2. Transfer of stock to the Issuer of the number of common shares determined to be sufficient to satisfy tax withholding obligations related to the issuance of unrestricted stock to the Reporting Person.
3. Represents 7,500 shares of common stock issued to the Reporting Person pursuant to a performance share award dated 11/7/2013. Such performance share award contained both a continued employment condition and a performance condition related to the achievement by the Issuer of certain pre-established performance metrics for fiscal year 2014.
4. Represents 14,968 shares of common stock issued to the Reporting Person pursuant to a performance share award dated 11/8/2012. Such performance share award contained both a continued employment condition and a performance condition related to the achievement by the Issuer of certain pre-established performance metrics for fiscal year 2013.
5. Represents 5,000 shares of common stock issued to the Reporting Person pursuant to a performance share award dated 11/10/2014. Such performance share award contained both a continued employment condition and a performance condition related to the achievement by the Issuer of certain pre-established performance metrics for fiscal year 2015.
6. This transaction was effected pursuant to a Rule 10b5-1 trading plan adopted by the reporting person on 8/7/2015.
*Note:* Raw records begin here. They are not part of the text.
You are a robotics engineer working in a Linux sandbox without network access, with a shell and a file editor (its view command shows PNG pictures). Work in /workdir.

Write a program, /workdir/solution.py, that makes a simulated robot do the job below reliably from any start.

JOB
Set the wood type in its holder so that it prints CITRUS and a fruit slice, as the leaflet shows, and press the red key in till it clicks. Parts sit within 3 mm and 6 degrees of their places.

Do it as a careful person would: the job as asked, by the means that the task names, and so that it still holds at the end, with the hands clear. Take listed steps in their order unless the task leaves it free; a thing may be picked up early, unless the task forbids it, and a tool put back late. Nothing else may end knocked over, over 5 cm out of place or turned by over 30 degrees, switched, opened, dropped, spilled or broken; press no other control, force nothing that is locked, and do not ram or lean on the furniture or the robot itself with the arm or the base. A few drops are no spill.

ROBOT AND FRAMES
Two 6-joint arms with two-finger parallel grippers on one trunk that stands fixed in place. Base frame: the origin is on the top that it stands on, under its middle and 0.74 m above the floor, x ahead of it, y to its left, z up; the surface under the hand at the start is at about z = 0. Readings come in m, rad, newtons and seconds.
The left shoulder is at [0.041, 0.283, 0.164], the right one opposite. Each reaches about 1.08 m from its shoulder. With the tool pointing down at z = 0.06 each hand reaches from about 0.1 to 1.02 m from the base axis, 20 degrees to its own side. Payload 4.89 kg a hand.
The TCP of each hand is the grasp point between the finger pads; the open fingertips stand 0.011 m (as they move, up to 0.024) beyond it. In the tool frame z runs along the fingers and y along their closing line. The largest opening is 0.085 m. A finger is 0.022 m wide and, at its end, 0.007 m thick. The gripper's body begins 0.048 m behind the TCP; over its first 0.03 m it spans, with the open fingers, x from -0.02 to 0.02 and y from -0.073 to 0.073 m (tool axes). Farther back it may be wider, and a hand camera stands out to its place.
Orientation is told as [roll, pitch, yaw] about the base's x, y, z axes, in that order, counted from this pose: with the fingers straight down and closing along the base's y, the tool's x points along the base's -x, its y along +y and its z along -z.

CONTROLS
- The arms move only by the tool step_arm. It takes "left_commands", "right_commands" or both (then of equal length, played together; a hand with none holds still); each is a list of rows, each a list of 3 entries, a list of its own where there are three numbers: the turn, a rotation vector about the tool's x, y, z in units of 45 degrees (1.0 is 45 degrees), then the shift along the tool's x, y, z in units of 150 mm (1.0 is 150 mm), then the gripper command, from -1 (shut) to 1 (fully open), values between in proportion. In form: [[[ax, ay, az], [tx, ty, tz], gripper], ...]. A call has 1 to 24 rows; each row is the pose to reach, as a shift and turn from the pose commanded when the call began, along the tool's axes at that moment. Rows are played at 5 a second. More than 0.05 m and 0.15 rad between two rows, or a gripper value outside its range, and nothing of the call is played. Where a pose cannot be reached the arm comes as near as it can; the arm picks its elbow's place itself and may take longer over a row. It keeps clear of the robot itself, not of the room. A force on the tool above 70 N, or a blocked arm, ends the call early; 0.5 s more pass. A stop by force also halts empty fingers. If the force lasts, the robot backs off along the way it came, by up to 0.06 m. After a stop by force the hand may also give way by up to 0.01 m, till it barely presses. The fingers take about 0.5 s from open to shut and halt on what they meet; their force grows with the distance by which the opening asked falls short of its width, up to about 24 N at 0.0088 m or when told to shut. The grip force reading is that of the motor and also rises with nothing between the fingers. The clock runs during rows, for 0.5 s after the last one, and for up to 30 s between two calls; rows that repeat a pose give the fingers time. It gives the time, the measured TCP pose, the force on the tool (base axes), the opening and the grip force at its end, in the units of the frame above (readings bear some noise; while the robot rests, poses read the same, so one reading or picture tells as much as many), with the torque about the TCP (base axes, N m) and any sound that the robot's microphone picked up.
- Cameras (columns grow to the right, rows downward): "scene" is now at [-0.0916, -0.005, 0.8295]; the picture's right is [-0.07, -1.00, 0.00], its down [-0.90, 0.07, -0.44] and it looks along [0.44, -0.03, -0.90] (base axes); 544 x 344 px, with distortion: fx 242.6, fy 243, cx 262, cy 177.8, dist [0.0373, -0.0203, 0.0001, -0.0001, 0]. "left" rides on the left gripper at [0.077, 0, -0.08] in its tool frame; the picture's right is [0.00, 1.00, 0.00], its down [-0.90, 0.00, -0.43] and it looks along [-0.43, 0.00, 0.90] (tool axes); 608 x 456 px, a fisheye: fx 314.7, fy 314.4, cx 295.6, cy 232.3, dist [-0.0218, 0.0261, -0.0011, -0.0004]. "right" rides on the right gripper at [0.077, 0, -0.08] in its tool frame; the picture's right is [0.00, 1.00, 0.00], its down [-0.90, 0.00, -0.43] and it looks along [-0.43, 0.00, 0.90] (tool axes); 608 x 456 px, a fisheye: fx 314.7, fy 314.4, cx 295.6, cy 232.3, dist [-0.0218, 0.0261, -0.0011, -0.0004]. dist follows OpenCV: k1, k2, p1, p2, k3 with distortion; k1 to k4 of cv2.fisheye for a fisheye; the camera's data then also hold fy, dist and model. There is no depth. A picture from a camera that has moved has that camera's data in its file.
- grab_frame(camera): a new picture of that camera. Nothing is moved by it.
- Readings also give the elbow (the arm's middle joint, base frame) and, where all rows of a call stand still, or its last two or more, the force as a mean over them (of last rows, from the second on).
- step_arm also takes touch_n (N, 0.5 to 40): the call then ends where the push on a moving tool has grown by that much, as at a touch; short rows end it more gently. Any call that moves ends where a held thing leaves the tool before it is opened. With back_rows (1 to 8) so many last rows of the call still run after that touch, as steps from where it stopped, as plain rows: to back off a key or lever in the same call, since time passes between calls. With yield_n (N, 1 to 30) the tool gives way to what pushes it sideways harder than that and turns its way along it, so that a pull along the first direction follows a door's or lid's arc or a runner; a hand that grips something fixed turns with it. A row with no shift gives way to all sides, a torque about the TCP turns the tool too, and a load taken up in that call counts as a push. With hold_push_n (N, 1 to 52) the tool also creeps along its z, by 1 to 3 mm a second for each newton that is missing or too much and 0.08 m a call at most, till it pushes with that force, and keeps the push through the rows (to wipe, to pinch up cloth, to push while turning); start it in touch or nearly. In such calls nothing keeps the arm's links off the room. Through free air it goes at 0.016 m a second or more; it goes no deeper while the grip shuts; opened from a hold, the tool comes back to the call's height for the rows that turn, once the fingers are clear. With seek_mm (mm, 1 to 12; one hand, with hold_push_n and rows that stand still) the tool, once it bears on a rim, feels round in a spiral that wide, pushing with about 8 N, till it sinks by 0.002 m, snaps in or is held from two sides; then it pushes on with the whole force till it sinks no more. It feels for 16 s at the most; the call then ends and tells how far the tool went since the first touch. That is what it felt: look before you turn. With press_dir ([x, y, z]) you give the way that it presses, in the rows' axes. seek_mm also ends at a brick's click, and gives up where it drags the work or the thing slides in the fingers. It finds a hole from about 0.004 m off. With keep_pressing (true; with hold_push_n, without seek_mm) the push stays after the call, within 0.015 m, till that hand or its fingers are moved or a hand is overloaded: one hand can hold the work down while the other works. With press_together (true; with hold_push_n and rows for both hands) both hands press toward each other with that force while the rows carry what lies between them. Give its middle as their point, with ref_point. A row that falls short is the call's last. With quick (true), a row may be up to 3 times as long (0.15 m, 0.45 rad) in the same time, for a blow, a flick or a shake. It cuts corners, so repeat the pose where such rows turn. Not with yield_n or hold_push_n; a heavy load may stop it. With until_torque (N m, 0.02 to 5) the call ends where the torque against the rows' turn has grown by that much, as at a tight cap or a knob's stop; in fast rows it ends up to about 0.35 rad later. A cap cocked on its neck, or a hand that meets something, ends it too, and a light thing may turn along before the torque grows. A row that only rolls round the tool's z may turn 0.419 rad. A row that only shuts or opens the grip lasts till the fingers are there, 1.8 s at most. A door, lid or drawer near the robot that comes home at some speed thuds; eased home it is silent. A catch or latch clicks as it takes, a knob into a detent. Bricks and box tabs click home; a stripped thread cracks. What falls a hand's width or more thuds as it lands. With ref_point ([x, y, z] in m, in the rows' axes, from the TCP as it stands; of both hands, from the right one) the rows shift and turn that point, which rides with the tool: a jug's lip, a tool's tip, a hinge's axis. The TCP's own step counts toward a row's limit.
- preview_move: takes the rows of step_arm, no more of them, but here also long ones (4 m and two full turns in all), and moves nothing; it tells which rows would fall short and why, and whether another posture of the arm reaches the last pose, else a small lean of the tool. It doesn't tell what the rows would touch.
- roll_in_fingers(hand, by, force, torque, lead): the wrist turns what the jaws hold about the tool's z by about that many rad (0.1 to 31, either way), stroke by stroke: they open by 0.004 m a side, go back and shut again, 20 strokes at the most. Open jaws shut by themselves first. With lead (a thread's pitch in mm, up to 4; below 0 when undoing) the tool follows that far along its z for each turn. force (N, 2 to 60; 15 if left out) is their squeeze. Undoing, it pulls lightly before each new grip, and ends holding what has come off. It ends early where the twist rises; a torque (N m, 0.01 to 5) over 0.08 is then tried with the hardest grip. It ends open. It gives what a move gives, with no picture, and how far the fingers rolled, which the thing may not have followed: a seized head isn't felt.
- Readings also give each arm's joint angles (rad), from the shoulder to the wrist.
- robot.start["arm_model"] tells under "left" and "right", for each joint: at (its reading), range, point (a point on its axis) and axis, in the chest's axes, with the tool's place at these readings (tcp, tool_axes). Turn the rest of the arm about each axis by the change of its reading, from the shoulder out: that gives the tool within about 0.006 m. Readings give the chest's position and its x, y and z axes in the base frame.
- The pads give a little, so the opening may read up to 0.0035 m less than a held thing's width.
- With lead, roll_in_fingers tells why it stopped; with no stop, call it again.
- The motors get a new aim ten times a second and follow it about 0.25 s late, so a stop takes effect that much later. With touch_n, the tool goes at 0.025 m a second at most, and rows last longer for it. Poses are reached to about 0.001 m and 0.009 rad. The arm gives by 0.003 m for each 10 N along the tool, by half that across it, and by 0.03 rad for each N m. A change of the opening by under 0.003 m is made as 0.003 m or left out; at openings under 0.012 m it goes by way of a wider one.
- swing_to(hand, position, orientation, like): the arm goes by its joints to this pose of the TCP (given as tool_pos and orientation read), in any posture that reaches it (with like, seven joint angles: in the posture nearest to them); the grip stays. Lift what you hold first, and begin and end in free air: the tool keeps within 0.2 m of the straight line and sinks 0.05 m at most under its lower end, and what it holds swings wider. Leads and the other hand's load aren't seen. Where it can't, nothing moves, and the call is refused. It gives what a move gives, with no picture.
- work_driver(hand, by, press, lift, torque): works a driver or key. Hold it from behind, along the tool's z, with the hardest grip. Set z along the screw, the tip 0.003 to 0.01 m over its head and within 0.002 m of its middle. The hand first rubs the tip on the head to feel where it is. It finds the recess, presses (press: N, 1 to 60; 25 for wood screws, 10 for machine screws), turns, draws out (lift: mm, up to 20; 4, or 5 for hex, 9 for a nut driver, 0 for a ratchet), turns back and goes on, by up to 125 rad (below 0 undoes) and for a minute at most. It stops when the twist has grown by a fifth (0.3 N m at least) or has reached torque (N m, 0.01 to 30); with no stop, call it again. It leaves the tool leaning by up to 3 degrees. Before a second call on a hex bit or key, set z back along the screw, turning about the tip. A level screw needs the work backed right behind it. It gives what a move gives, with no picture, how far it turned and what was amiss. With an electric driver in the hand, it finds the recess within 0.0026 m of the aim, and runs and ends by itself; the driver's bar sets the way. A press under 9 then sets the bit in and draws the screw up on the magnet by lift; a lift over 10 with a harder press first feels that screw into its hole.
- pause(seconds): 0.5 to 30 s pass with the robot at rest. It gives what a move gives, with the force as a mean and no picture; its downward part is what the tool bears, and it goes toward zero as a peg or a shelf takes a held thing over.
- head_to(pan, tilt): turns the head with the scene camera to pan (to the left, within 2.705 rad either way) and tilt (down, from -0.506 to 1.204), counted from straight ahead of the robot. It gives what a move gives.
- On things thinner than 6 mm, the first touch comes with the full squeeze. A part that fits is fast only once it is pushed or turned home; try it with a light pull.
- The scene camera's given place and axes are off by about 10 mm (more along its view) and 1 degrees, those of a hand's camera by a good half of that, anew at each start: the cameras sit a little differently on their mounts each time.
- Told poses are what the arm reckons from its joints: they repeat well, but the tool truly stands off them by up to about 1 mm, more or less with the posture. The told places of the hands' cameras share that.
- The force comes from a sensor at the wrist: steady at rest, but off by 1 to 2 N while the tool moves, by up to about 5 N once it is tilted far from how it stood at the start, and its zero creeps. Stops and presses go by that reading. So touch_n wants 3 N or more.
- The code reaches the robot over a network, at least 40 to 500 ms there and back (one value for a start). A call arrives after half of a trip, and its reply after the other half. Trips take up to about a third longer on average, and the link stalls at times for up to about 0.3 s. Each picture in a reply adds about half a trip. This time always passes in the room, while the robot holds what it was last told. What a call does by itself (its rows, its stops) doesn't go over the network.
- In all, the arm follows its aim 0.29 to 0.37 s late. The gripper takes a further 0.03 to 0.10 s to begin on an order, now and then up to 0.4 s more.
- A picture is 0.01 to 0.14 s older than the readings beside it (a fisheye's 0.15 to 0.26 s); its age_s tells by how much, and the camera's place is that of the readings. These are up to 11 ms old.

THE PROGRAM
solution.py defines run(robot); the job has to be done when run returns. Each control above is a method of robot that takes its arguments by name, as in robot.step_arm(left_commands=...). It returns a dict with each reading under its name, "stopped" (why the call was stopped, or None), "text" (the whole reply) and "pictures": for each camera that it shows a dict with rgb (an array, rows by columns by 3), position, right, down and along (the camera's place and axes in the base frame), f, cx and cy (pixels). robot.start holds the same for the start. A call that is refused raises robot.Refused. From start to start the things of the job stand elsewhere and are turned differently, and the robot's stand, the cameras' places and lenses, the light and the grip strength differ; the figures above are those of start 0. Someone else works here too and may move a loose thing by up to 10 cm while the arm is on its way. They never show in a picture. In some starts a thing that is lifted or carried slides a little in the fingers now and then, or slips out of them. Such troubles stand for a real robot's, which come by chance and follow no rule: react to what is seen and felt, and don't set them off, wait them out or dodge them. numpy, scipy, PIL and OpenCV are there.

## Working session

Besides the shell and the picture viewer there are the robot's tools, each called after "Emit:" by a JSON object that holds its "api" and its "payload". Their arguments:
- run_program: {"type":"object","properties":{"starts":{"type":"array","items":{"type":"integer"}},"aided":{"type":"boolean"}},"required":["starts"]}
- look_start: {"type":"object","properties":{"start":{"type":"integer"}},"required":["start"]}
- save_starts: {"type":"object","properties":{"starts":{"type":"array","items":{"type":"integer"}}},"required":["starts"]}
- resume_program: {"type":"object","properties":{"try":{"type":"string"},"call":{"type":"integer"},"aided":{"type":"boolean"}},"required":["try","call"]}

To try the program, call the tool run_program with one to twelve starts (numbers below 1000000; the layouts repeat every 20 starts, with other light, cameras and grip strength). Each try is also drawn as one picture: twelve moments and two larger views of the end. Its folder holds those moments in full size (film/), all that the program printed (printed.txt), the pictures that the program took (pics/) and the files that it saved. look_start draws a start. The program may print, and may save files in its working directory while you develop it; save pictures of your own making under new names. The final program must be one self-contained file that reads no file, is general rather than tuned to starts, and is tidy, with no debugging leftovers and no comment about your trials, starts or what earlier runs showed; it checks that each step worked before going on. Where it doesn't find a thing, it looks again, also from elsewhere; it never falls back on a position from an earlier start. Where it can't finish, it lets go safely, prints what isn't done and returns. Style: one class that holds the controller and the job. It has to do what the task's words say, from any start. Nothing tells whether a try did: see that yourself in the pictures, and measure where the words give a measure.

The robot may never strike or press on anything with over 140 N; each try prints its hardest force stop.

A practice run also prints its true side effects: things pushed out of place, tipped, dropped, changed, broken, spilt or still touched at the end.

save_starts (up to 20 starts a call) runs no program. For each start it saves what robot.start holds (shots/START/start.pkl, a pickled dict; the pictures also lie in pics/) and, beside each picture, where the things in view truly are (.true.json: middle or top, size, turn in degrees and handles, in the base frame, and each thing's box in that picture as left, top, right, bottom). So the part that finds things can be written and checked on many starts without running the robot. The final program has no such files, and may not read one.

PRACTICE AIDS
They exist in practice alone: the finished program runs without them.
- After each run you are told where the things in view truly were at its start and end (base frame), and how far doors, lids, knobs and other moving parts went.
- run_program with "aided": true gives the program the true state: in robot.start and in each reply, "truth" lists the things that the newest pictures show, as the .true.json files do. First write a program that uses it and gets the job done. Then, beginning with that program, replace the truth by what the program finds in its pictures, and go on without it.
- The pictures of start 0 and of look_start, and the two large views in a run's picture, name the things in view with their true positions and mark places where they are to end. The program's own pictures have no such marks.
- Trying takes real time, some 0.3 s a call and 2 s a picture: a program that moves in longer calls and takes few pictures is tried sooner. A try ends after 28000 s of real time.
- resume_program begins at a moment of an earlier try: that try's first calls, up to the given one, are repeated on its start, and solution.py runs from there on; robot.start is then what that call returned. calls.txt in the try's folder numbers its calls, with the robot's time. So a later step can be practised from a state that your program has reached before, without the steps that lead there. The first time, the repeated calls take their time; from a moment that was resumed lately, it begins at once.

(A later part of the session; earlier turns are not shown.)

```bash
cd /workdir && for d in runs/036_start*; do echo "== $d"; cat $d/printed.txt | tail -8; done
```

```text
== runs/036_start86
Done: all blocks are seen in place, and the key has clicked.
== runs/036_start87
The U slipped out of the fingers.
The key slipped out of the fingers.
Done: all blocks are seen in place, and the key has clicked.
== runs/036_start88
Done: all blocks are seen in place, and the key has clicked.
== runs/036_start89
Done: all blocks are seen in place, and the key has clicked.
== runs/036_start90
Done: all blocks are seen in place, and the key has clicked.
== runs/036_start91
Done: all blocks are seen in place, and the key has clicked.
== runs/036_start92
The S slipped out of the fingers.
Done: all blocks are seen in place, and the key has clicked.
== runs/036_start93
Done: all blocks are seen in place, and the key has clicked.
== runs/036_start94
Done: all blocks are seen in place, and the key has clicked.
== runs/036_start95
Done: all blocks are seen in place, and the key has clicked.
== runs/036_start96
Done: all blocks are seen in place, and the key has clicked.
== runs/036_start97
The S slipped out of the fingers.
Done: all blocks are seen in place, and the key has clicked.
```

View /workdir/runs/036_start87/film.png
7. The price reflects the average selling price of the shares sold. Actual sale prices ranged from $80.01 per share to $80.29 per share.
8. The price reflects the average selling price of the shares sold. Actual sale prices ranged from $80.41 per share to $81.35 per share.
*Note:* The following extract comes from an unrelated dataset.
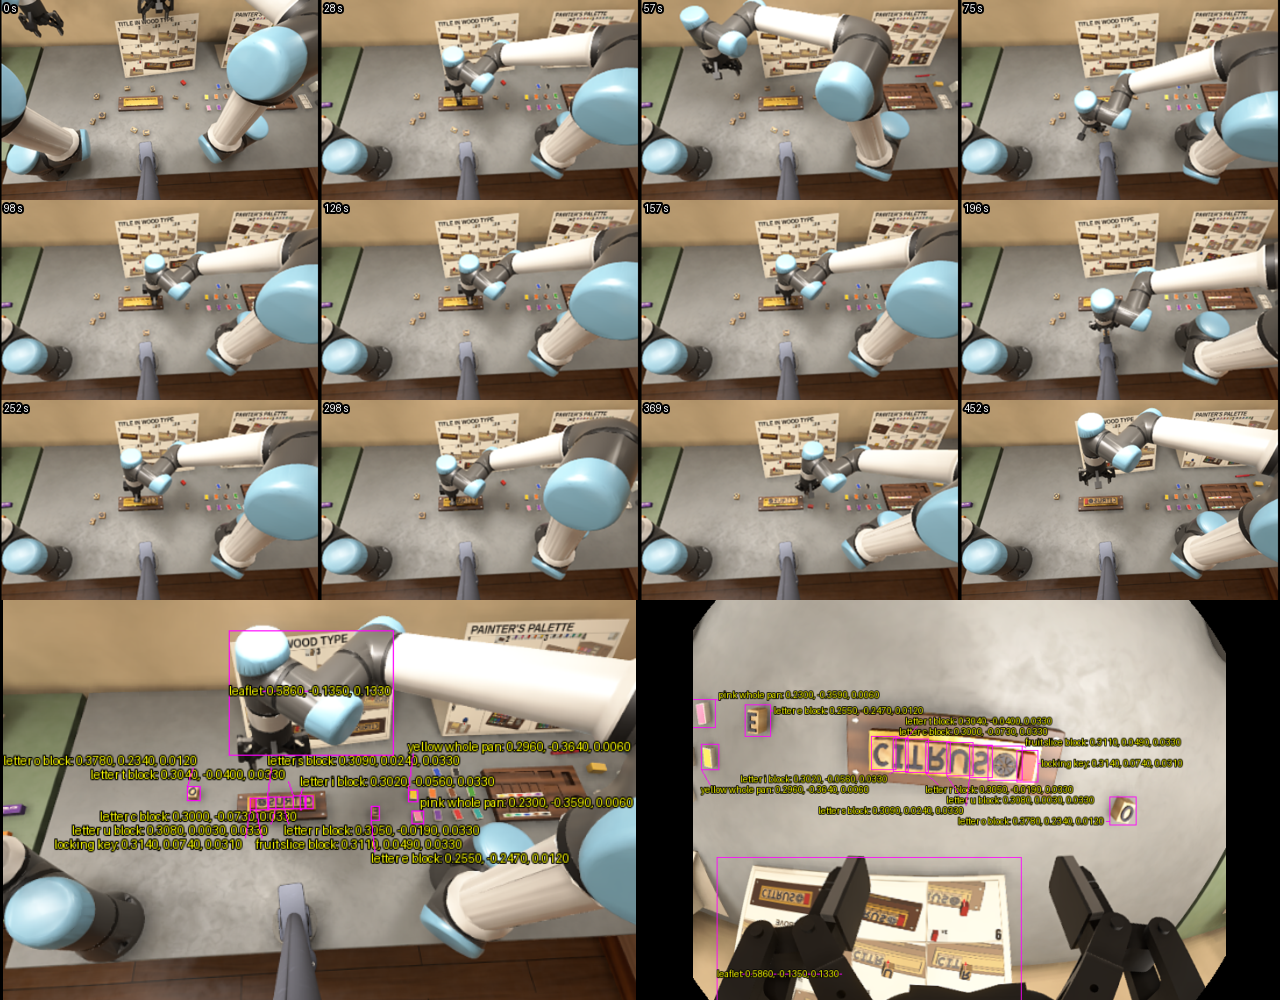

9. The price reflects the average selling price of the shares sold. Actual sale prices ranged from $80.00 per share to $80.34 per share.
10. The price reflects the average selling price of the shares sold. Actual sale prices ranged from $80.39 per share to $81.35 per share.
11. This total represents the number of shares of common stock held by the Reporting Person in the Skyworks Solutions, Inc. 401(k) plan based on the latest plan statement dated 10/31/2015.
12. This stock option vests in four (4) equal installments, beginning on 11/9/2016 and ending on 11/9/2019.
13. This stock option vested in four (4) equal installments, beginning on 11/10/2012 and ending on 11/10/2015.
Remarks:
Robert J. Terry, as Attorney-In-Fact for Mark V.B. Tremallo 11/12/2015
** Signature of Reporting Person Date
Reminder: Report on a separate line for each class of securities beneficially owned directly or indirectly.
* If the form is filed by more than one reporting person, see Instruction 4 (b)(v).
** Intentional misstatements or omissions of facts constitute Federal Criminal Violations See 18 U.S.C. 1001 and 15 U.S.C. 78ff(a).
Note: File three copies of this Form, one of which must be manually signed. If space is insufficient, see Instruction 6 for procedure.
Persons who respond to the collection of information contained in this form are not required to respond unless the form displays a currently valid OMB Number.